Жаннет не противоречила ей, но по-прежнему отказывалась влиять на тетушку Эдель. Она говорила, что раньше часто беседовала с ней о ее воцерковлении, но потом окончательно отступилась от нее. Да и священники, к которым она обращалась за наставлением, тоже советовали ей подождать: нельзя же, мол, становиться католиком из одного лишь желания быть последовательным – подобный шаг по своей глубочайшей сути есть совершенно новое, великое самоотречение, предание себя во власть любви Спасителя; только в этой любви душе открывается последняя ясность, понимание смысла и назначения Церкви. Конечно же, вначале, по их словам, можно кое-что уяснить себе через наставления и беседы, но затем непременно наступает момент, когда все решает только эта любовь. А о ней – если все средства уже испробованы – можно лишь молиться, что она и делает. Еще она выражала уверенность в том, что в своем духовном сознании тетушка Эдель на самом что ни на есть верном пути и что Бог в свое время еще больше просветлит ее рвение. В этом убеждении Жаннет была непоколебима, ее мягкий и обычно податливый характер тут словно окаменел. Бабушка в конце концов заявляла со всей своей прямолинейностью, что она упряма. Жаннет, рассмеявшись, соглашалась с ней и говорила, что ей тоже, как и всем нормальным людям, хочется хоть раз настоять на своем.

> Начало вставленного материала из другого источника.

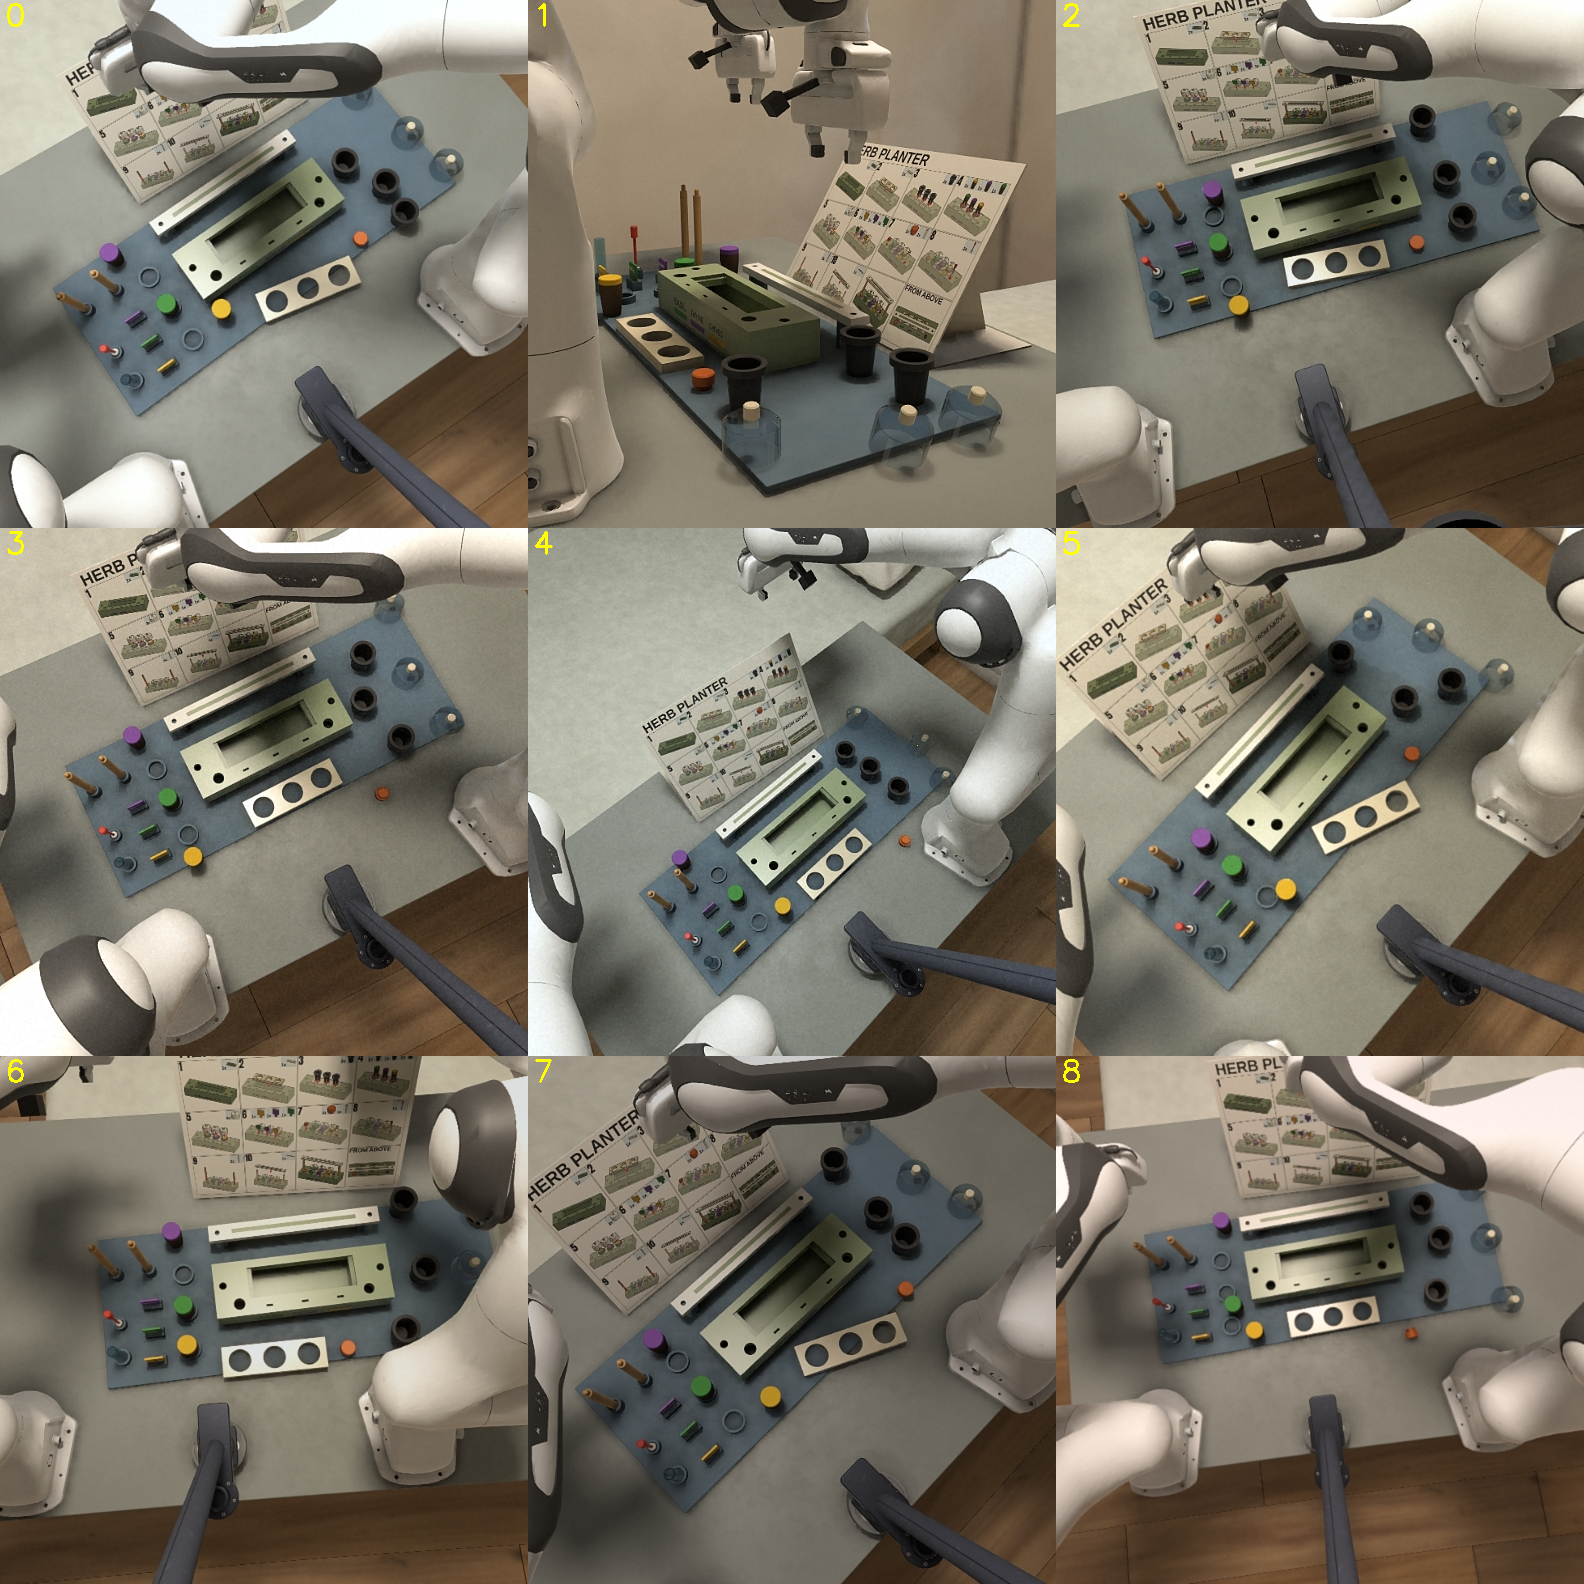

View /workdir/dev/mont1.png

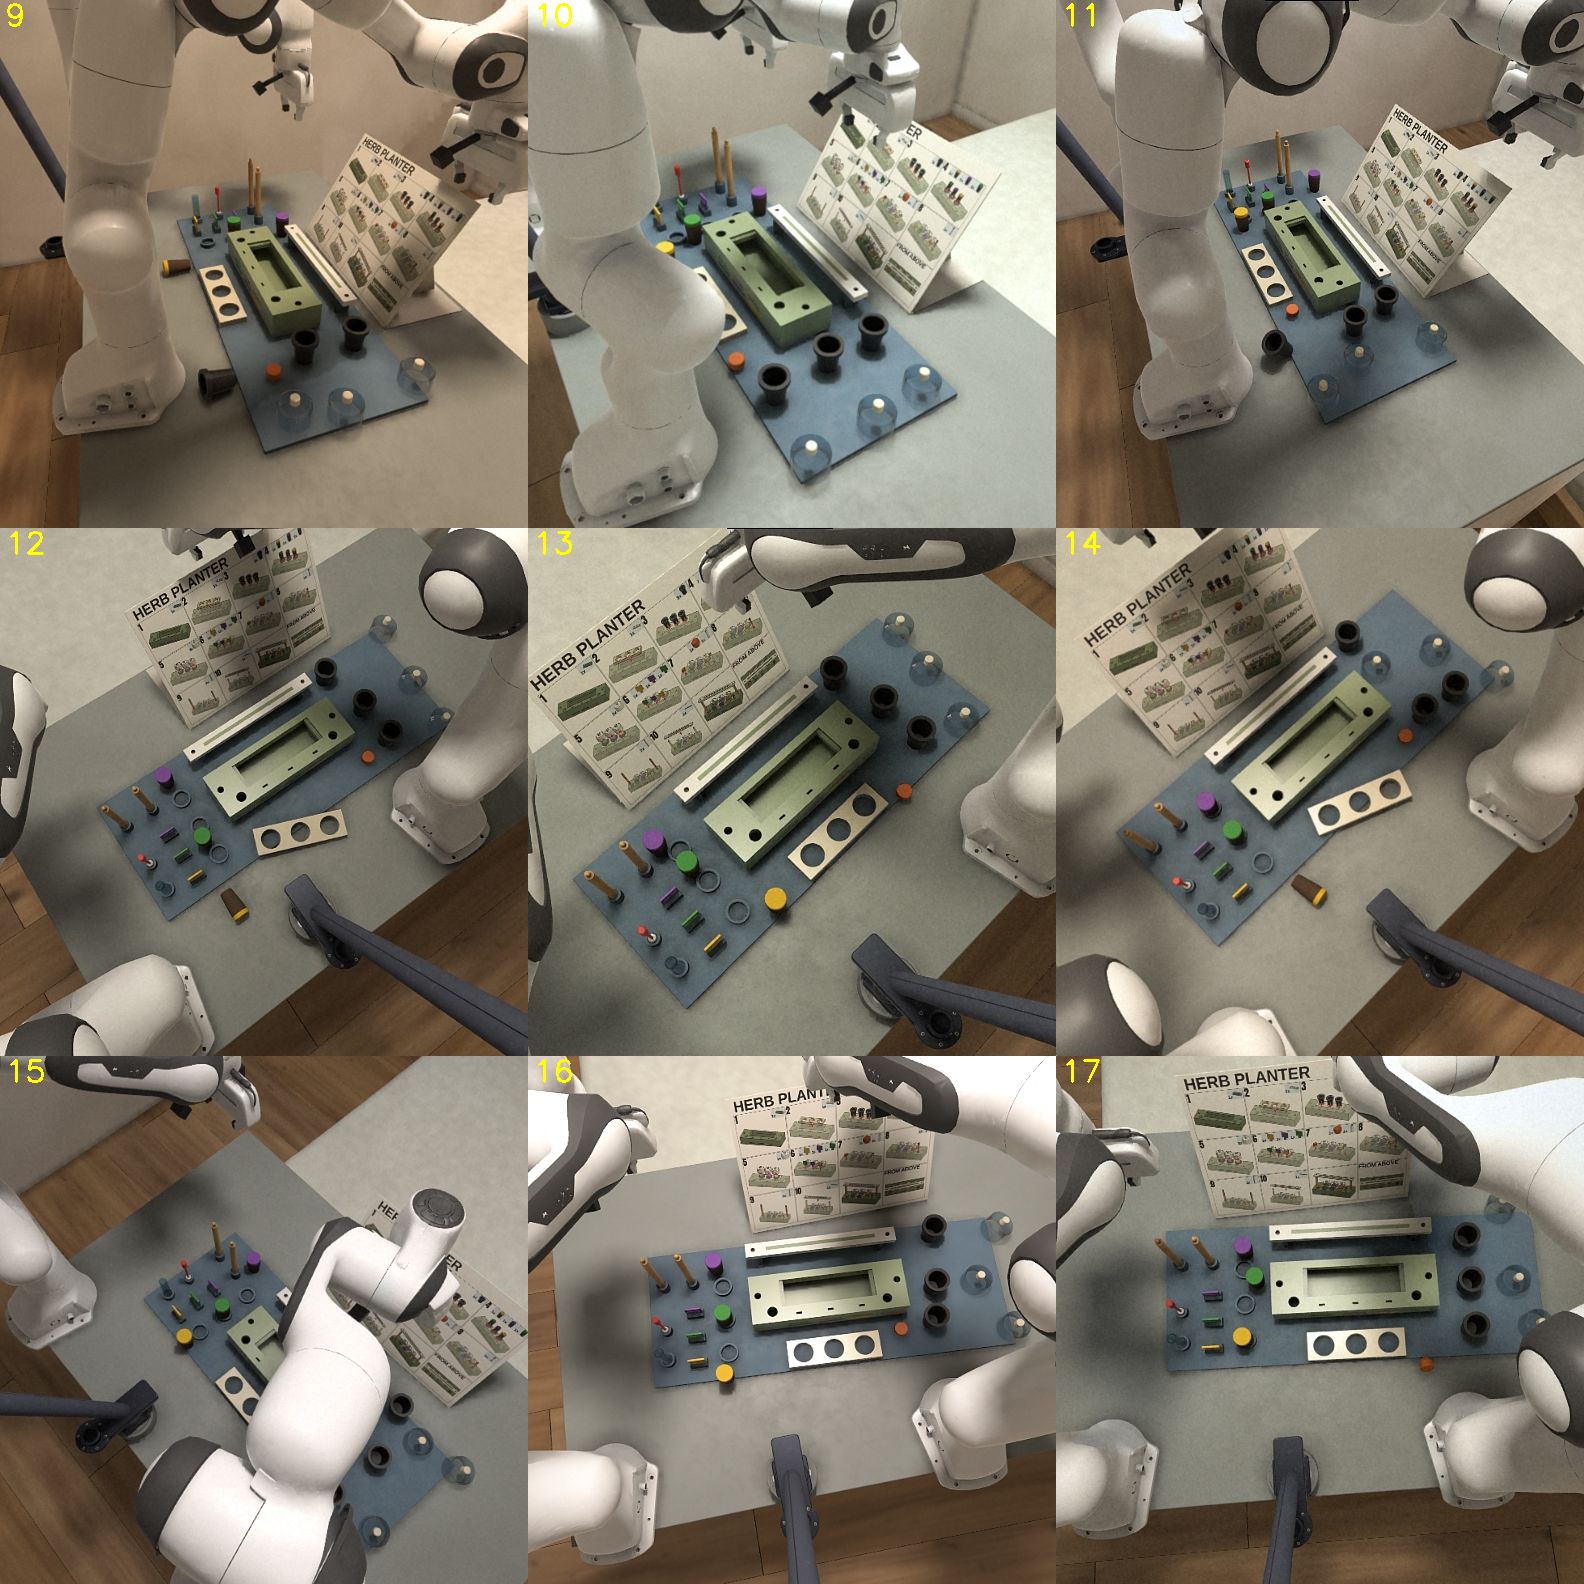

Вот такие или похожие разговоры они часто вели перед сном. Жаннет потом выговаривала мне за то, что я, будто бы подслушивала эти беседы, притаившись, как мышка. В подобных случаях, говорила она, воспитанный человек дает знать о том, что он не спит, покашливанием или стуком. В действительности же я вовсе не подслушивала, а просто не могла не слышать их разговоров, что мне и самой было неприятно, потому что уже от самого предмета их мне становилось не по себе. Я предпочла бы не слышать их, и не столько потому, что мои мысли были заняты Энцио, сколько по другой причине. Правда, я теперь и в самом деле очень много думала об Энцио.